BY MARTHA McCARTNEY
Whidbey Life Magazine contributor
May 13, 2015
“Everyone can write,” said Robert Dugoni, as he talked about how to write a best-seller. And he should know.
Dugoni has now published eight novels and one volume of non-fiction. He wanted to be a writer from a young age and gives lots of credit to his mother, a former English teacher, for his love of books. If he expressed boredom she gave him the choice of pulling weeds or reading. He chose reading.

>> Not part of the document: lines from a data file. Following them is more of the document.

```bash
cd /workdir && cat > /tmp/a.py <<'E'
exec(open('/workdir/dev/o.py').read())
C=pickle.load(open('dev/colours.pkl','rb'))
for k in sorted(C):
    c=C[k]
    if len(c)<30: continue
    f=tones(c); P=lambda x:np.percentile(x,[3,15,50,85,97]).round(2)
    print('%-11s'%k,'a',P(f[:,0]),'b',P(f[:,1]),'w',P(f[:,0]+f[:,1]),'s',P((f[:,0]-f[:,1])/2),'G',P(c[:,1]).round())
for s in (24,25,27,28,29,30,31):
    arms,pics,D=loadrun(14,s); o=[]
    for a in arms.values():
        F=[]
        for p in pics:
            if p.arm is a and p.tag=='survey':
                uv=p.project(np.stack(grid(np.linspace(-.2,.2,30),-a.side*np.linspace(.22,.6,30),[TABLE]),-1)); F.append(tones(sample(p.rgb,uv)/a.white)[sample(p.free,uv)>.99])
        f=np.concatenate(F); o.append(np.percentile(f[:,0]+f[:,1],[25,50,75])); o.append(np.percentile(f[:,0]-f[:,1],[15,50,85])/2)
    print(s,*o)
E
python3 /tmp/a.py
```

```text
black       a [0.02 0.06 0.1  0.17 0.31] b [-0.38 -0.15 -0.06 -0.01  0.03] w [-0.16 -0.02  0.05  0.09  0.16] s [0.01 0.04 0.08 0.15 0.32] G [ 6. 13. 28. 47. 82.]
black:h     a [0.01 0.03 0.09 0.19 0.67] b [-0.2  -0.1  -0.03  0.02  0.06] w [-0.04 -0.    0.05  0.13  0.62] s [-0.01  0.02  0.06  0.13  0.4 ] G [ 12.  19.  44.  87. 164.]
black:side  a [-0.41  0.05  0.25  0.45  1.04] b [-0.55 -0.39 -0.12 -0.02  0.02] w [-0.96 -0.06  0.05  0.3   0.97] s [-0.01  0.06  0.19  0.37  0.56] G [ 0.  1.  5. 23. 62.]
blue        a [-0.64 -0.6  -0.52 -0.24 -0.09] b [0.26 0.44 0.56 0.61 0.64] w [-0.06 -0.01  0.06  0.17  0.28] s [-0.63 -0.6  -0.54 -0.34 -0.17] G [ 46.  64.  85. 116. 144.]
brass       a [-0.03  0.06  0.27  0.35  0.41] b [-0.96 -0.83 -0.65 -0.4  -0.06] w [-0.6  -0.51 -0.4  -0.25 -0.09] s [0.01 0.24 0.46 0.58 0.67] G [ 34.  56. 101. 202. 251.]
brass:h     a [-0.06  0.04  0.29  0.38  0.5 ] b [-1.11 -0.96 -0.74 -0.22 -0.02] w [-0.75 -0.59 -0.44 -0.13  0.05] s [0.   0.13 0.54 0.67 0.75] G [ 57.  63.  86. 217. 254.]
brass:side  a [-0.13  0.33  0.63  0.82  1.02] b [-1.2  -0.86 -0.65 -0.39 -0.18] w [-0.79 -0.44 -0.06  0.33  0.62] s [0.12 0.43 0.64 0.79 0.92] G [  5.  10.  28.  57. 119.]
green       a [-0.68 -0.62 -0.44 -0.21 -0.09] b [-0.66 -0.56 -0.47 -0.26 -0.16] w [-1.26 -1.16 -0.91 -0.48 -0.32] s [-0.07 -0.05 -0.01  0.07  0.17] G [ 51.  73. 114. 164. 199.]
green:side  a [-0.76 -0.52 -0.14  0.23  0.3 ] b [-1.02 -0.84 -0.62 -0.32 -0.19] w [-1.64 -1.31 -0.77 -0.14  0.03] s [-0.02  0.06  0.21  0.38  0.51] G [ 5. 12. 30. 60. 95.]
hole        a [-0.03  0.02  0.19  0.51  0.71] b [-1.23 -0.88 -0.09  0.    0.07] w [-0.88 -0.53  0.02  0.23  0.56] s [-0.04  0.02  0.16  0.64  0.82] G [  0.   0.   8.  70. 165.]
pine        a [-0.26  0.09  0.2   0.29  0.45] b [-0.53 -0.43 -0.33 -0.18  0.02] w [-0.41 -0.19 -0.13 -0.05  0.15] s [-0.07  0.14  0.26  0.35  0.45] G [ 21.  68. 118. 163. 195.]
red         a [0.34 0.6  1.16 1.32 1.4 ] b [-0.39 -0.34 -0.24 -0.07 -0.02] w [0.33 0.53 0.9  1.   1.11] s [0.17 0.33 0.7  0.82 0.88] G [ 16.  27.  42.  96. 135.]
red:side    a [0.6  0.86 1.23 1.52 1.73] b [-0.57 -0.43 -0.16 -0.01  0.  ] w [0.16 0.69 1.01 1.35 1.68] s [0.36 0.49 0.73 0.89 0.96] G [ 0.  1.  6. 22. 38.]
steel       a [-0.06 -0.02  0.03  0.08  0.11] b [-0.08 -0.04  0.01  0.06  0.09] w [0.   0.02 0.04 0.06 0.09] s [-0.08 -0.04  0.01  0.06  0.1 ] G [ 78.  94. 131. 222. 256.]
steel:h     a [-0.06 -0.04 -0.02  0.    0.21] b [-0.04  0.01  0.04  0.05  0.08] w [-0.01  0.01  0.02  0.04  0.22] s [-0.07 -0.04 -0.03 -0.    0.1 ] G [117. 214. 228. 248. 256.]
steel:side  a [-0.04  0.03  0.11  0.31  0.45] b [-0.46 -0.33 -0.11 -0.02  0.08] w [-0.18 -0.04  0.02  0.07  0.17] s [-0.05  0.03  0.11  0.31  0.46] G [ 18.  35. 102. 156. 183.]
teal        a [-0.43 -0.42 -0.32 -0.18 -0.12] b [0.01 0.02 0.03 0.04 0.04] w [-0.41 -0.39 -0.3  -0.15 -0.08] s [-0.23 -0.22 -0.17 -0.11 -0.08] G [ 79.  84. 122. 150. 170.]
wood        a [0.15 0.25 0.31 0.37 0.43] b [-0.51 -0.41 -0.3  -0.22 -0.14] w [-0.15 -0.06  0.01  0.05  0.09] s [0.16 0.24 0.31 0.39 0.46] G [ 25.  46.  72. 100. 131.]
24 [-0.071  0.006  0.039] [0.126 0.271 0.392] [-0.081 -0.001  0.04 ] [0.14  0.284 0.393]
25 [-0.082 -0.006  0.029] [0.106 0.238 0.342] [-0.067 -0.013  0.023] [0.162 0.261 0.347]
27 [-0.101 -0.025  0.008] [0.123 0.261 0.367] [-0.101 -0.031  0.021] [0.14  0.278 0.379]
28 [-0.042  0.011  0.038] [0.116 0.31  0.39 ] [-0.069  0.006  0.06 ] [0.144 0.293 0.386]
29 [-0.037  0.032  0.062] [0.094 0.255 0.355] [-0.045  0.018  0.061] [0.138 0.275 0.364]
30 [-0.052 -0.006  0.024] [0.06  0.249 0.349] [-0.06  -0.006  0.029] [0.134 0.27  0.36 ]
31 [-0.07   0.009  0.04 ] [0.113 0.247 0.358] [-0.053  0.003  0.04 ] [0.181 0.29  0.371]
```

Dugoni was born in Idaho and grew up in Northern California where he studied journalism and creative writing at Stanford University. He worked briefly as a reporter at the San Gabriel Valley office of the Los Angeles Times before earning a degree in law from UCLA. After working as an attorney for thirteen years he was faced with the hard reality that he was not doing what he dreamed of as a young man—being a writer. With the support of his wife, he left his job and they moved to the Pacific Northwest, where she had grown up.
“It was a matter of necessity—to succeed,” Dugoni said. “I came to Washington and didn’t have a license to practice law. I had to make this opportunity count and knew I was blessed to have it. I thought about stories my Mom told of hard times when she searched through pockets while doing the laundry to find enough change to buy groceries. She did what she had to do to provide for her family and I had to do the same.”
“People say to me that it must have taken a great deal of courage. But it wasn’t courage, it was fear. I was afraid of waking up one day in regret of not doing what I had always dreamed of doing—of not taking that leap.”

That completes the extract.